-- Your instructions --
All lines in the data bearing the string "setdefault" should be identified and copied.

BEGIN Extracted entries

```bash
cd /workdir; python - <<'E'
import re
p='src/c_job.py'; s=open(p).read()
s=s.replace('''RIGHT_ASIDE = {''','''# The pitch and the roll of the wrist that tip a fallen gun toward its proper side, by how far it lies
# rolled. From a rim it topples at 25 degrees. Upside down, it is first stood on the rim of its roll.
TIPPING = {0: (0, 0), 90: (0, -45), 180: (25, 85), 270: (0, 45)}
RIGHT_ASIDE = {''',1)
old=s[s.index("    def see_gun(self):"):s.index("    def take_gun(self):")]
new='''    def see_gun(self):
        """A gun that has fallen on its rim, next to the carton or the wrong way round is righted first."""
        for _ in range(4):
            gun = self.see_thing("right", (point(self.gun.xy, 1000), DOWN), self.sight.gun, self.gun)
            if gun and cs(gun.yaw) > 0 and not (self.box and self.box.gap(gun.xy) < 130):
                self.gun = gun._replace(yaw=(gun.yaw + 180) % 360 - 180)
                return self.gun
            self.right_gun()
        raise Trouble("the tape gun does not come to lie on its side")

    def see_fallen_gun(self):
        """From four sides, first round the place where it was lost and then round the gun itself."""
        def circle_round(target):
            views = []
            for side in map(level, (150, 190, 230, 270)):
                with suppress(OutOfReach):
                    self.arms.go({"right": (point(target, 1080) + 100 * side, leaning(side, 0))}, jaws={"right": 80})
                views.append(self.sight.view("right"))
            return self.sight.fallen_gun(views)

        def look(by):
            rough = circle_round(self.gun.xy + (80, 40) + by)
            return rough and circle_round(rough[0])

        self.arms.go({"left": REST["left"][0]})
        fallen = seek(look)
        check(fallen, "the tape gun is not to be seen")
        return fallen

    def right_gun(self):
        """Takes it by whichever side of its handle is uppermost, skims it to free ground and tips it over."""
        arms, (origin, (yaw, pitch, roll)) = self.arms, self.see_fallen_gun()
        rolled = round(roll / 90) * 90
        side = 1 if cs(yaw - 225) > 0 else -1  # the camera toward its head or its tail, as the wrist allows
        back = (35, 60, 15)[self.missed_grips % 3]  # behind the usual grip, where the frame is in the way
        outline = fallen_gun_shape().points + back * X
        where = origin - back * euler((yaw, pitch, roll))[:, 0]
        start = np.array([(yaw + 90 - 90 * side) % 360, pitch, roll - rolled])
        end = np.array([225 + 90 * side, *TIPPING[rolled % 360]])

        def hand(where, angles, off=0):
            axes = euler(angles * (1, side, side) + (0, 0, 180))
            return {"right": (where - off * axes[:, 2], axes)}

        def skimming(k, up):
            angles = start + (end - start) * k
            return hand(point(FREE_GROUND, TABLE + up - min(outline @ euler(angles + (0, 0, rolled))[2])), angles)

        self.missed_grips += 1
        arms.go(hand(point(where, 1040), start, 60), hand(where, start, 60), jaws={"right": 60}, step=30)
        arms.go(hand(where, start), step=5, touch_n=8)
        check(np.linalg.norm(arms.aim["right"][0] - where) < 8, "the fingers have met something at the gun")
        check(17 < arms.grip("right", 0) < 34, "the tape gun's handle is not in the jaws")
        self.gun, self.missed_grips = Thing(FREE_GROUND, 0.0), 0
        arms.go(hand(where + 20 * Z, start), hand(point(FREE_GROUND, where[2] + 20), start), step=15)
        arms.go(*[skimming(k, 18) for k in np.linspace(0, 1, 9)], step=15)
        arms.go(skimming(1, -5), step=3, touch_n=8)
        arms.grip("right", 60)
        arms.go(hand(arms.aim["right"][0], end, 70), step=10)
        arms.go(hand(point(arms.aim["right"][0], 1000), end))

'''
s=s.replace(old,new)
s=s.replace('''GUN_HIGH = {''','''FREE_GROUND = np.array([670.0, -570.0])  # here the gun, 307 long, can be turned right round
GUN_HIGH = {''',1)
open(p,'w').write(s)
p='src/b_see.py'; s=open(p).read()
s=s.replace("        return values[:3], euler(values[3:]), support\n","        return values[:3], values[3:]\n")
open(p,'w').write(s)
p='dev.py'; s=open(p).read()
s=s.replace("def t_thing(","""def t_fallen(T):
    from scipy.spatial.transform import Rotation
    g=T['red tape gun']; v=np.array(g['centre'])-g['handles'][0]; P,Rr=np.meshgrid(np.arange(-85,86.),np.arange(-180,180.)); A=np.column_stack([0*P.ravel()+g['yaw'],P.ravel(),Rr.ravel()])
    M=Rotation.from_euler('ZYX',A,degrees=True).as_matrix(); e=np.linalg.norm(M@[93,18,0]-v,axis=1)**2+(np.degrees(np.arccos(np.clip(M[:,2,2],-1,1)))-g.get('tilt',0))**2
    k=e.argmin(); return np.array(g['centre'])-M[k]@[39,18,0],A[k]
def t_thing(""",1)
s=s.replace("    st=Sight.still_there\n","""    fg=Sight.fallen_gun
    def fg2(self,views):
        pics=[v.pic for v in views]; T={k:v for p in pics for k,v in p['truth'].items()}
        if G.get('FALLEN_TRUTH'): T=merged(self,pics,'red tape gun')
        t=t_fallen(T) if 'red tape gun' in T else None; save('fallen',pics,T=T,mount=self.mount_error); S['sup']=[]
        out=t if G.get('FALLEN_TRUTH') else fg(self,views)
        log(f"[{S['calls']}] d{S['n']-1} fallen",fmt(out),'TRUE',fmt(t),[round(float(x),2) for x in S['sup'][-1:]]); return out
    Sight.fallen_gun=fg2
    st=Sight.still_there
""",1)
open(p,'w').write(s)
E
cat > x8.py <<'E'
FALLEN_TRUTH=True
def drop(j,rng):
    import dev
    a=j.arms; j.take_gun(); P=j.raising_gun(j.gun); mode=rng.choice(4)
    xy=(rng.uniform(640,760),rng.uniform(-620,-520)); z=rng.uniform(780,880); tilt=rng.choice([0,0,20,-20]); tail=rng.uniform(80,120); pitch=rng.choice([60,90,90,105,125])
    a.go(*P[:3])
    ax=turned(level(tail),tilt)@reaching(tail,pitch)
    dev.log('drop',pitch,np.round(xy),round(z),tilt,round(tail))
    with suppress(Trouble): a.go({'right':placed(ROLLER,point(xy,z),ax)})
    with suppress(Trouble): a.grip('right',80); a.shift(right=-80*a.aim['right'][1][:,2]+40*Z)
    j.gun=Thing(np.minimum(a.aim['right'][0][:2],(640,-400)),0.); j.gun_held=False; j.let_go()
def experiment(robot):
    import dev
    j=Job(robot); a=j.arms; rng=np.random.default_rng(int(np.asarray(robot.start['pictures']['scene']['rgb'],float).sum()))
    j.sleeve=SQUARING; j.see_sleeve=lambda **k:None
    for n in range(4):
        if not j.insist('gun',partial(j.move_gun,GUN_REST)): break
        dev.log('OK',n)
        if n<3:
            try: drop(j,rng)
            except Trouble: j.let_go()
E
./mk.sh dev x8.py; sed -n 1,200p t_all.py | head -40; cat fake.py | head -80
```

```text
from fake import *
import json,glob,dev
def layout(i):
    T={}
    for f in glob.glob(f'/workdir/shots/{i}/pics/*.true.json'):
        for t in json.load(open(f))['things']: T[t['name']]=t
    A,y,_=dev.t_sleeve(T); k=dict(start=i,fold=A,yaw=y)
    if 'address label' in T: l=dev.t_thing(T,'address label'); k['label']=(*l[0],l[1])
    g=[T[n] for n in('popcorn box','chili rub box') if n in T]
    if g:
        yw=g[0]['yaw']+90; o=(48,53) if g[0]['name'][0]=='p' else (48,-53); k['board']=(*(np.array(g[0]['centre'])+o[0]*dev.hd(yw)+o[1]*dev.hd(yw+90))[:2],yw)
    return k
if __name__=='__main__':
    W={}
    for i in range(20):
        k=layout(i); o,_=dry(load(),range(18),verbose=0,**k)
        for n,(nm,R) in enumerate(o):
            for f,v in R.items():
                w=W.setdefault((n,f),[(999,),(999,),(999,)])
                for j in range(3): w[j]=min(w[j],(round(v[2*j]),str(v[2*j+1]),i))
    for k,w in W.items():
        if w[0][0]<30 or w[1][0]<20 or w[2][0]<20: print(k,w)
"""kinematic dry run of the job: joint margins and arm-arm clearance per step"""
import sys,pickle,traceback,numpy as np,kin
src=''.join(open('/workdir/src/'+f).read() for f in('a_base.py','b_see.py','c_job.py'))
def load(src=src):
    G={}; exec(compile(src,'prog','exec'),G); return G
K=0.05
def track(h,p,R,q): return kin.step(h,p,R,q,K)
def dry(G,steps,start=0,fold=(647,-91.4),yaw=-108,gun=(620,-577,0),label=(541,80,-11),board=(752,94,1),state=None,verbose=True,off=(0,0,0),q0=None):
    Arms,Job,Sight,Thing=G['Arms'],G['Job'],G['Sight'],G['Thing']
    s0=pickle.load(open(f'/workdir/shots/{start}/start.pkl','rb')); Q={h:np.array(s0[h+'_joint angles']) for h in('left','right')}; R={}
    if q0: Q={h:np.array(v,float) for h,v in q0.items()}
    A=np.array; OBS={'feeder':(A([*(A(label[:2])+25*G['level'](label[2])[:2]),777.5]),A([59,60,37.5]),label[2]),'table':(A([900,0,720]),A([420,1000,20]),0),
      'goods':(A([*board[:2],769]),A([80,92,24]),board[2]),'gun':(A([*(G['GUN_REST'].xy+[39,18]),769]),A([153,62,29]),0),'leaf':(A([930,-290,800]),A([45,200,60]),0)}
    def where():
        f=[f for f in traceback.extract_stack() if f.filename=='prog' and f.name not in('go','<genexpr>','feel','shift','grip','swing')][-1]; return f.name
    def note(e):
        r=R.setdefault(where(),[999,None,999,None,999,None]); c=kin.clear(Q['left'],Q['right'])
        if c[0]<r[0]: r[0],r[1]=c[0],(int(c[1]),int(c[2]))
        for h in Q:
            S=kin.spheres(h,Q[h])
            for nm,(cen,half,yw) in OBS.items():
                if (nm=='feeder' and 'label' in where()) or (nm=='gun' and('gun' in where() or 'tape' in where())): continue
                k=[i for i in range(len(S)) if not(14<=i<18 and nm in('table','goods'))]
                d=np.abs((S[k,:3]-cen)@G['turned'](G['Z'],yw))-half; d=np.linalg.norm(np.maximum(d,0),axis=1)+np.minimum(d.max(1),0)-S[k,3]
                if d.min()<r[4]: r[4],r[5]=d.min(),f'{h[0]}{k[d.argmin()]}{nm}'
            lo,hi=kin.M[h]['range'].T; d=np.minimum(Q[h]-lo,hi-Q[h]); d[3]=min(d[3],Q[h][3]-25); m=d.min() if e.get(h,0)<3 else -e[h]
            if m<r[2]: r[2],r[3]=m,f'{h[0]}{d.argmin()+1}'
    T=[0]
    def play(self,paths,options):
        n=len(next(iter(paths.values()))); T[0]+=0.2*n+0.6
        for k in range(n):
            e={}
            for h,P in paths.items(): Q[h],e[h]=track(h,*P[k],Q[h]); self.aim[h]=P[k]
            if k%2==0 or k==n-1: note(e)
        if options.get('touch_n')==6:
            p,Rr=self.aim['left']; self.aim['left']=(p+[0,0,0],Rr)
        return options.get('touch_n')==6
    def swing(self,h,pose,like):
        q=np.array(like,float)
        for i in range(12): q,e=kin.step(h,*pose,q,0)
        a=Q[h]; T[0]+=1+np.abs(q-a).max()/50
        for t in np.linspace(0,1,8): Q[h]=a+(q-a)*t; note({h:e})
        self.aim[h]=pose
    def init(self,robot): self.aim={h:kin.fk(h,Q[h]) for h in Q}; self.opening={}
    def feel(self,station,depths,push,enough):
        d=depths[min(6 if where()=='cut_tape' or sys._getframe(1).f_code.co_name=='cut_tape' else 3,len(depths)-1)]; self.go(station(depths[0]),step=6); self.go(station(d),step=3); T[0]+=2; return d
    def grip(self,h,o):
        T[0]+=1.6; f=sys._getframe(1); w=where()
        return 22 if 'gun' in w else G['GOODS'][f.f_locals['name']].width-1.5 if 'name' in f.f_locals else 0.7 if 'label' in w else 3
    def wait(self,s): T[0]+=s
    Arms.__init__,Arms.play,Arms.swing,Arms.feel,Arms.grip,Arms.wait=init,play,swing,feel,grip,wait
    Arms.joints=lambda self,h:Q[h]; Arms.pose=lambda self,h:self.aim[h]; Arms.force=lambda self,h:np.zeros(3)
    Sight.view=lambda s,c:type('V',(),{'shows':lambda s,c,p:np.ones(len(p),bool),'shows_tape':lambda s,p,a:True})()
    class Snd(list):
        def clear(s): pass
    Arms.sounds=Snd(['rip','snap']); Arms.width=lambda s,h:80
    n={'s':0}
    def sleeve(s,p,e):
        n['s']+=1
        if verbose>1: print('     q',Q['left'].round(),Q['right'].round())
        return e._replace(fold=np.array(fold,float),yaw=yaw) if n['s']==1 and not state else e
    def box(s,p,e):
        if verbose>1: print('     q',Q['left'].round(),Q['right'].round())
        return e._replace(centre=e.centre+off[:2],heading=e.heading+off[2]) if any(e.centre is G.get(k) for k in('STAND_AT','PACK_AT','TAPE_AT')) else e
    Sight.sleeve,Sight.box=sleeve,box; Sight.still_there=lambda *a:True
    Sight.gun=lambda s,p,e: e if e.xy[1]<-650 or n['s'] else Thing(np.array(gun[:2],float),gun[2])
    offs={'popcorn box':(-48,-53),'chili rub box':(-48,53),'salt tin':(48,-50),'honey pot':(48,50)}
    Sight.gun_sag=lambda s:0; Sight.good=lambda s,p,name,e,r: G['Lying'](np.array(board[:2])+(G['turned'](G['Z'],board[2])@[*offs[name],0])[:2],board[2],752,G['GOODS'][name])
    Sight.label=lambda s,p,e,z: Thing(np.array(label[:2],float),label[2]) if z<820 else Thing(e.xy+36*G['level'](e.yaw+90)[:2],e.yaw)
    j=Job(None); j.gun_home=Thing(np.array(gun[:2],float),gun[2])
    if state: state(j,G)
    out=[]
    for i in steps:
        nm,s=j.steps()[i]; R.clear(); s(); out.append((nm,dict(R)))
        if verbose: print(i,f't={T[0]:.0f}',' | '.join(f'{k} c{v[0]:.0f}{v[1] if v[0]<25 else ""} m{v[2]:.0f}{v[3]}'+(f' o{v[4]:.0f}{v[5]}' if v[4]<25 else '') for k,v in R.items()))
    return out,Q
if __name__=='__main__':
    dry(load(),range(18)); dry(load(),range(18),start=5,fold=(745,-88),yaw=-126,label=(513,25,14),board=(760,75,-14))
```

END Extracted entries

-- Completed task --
                w=W.setdefault((n,f),[(999,),(999,),(999,)])
        r=R.setdefault(where(),[999,None,999,None,999,None]); c=kin.clear(Q['left'],Q['right'])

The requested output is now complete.